Some accounts state that she held one small farmstead of 67 acres. Surviving records document her ownership of somewhat over one thousand acres. The liberal land-grant policies of the Spanish Crown provided a stake for her first farmstead on the Grand Coast of Red River now Cane River , about ten miles below the town. That small tract of 80 arpents 67 acres , alluvial river-bottom land adjacent to Metoyer's plantation, was conceded by the local commandant in January and patented by the Crown in May It is identified on modern land maps as sections 18 and 89 of Township 8 North, Range 6 West.

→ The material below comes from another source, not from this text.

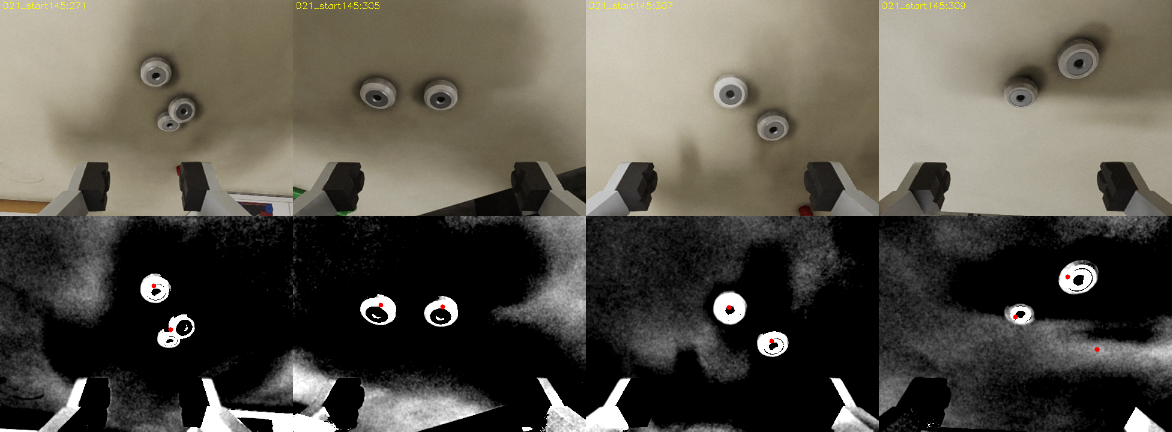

On the heels of that patent, Coincoin applied for a significantly larger concession — arpents of piney woods on Old River to the west of her farm — a tract identified today as section 55, Township 8 North, Range 7 West, where she established a vacherie cattle range and hired a Spaniard to operate it for her. In , she bought a third tract of already developed farm land the northern portion of sections 34 and 98, T8 North, Range 6 West.
That third holding, adjacent to her homestead, provided a stake for a younger son who had come of age after the Louisiana Purchase, too late to benefit from the more-liberal land policies of the Spanish regime. Coincoin has been credited with the founding of Cane River's fabled Melrose Plantation. Coincoin lived frugally and served others, investing all her income into the purchase of freedom for the children from the slave marriage of her youth.
By the time of her death, she had manumitted three of those children and three grandchildren. Coincoin died in and her grave is no longer marked. In he commissioned his brother Louis to build the structure, St. Augustine Parish Church. It is believed to be America's first church built by free people of color for their own use. The Coincoin—Prudhomme House , or Maison De Marie Therese , a small Creole-style cottage constructed of bousillage and half-timber still stands on her original c.